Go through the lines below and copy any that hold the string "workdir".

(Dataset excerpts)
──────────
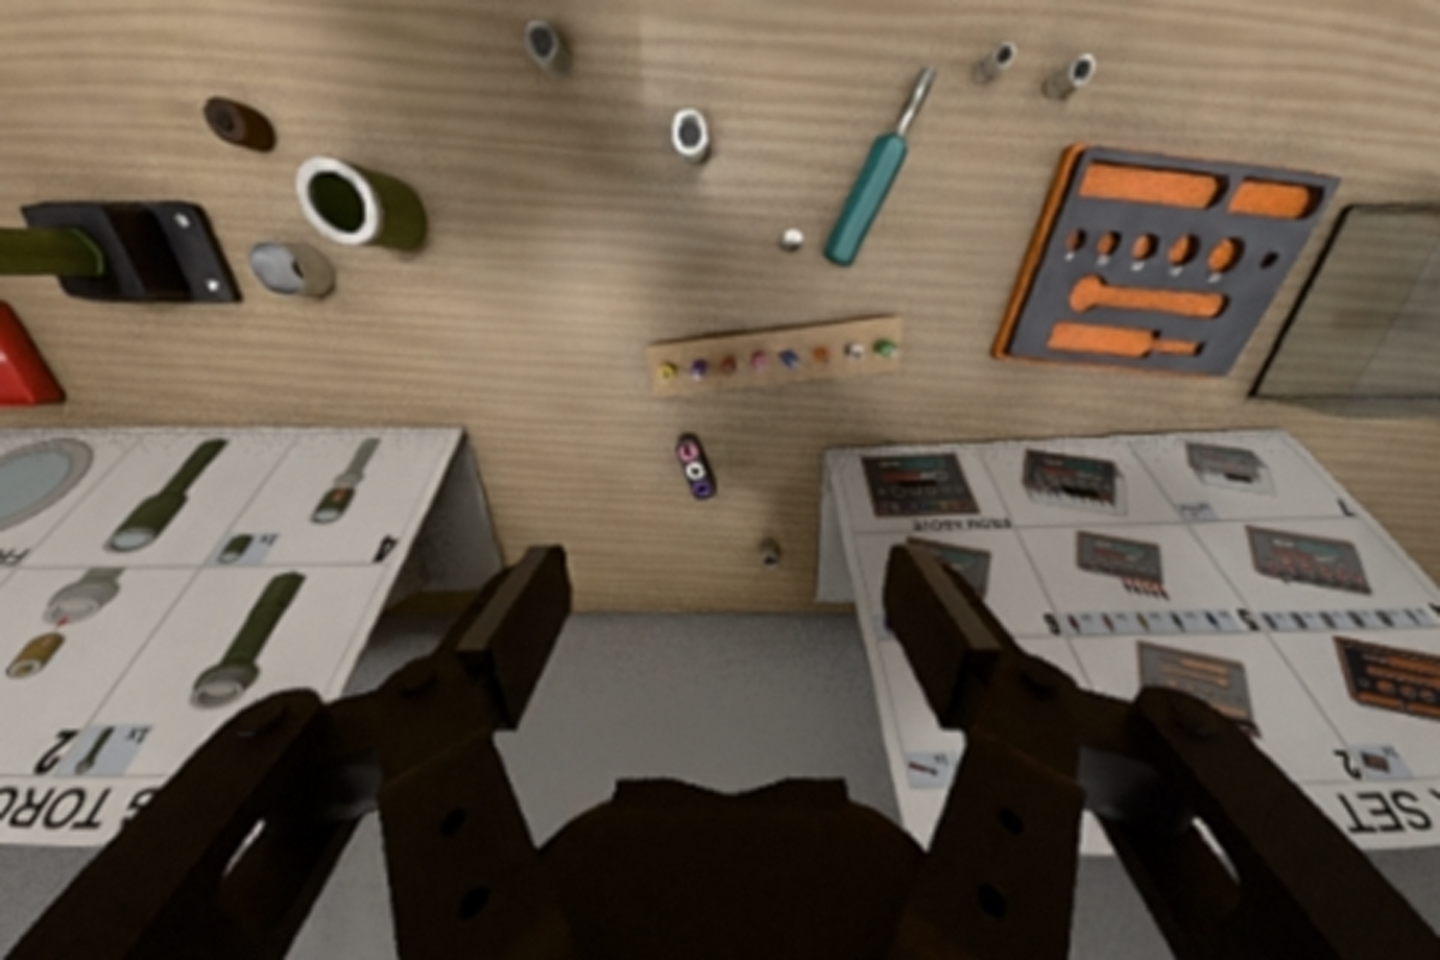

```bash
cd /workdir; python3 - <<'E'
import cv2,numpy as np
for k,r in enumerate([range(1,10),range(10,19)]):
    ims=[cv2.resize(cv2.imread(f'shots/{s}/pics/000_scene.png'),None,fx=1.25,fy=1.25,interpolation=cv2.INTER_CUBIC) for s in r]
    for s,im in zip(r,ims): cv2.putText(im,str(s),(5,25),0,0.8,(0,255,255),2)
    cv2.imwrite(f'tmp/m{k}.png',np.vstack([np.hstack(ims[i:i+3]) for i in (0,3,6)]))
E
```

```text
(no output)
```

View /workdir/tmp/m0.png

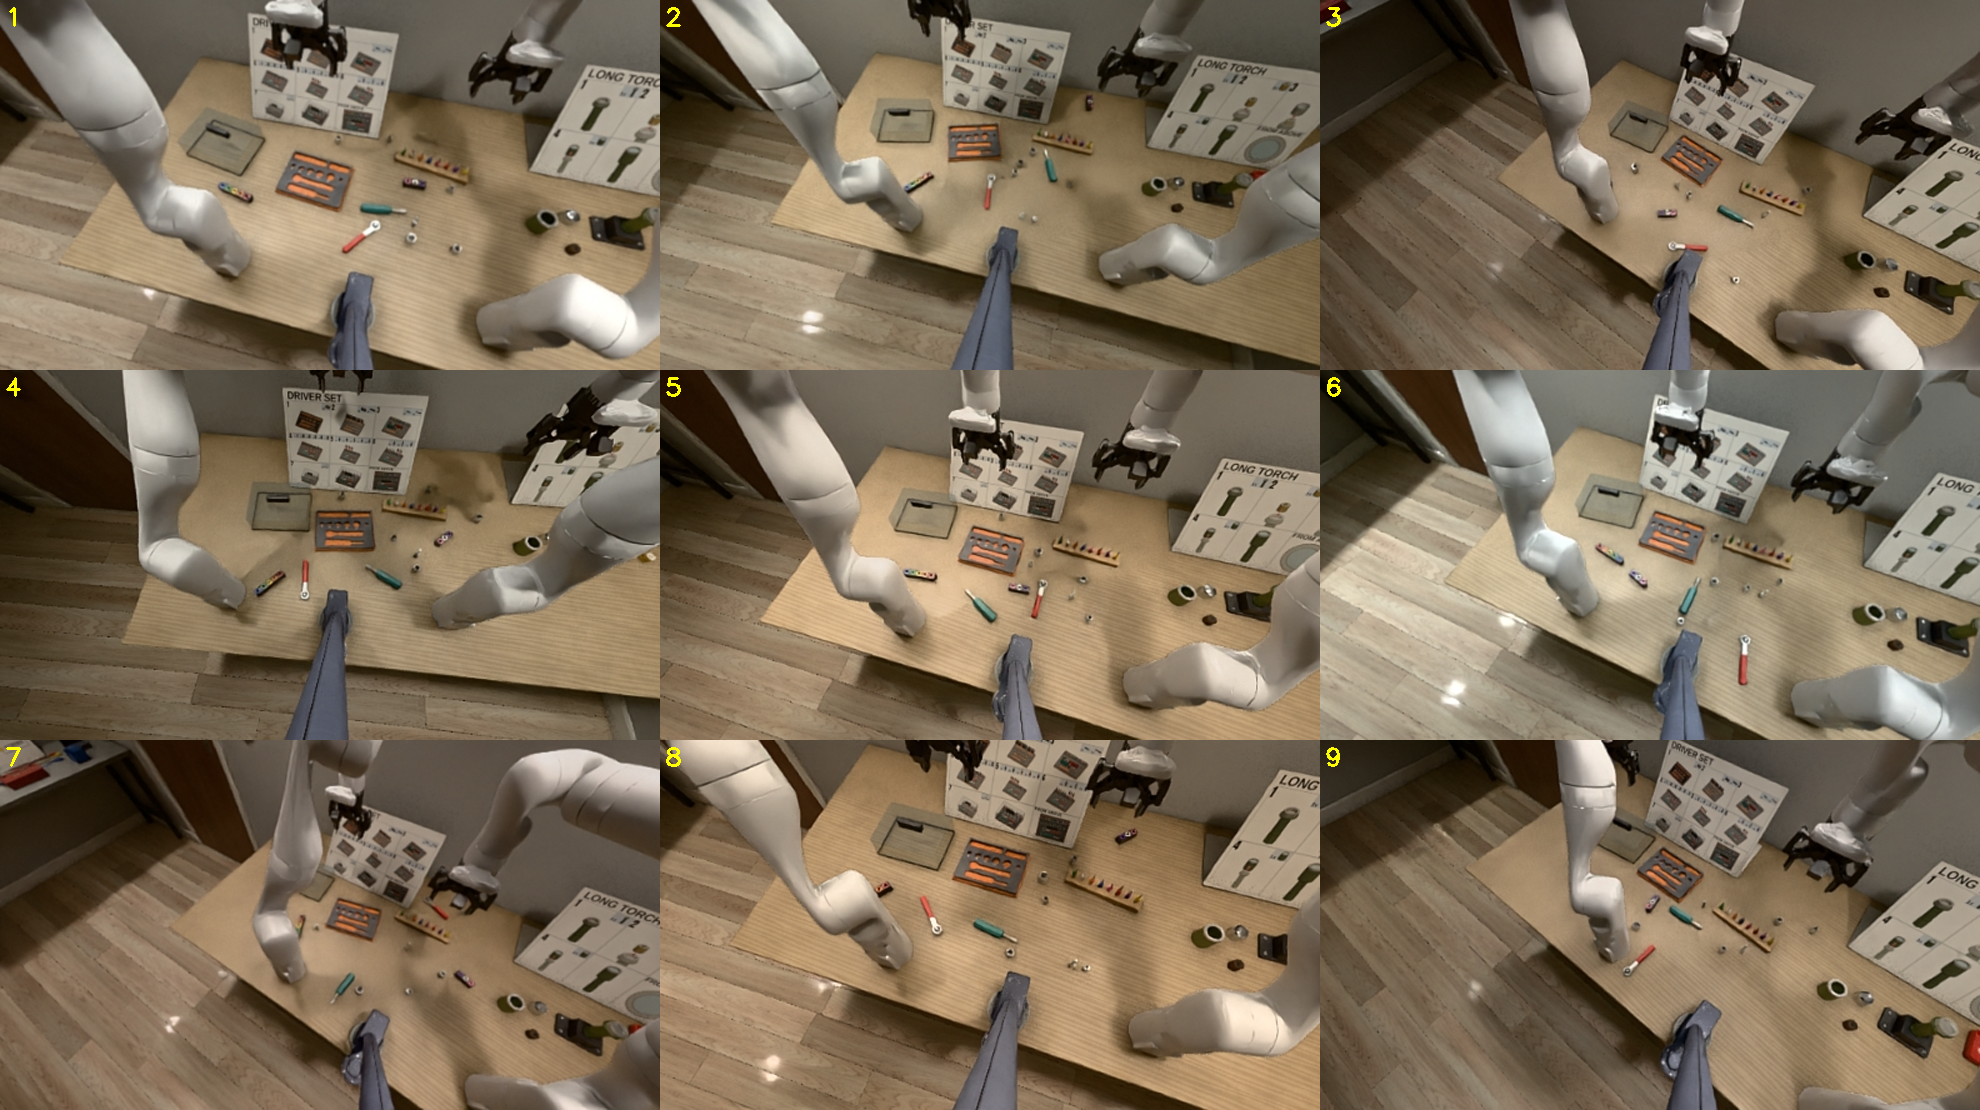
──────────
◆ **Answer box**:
cd /workdir; python3 - <<'E'
View /workdir/tmp/m0.png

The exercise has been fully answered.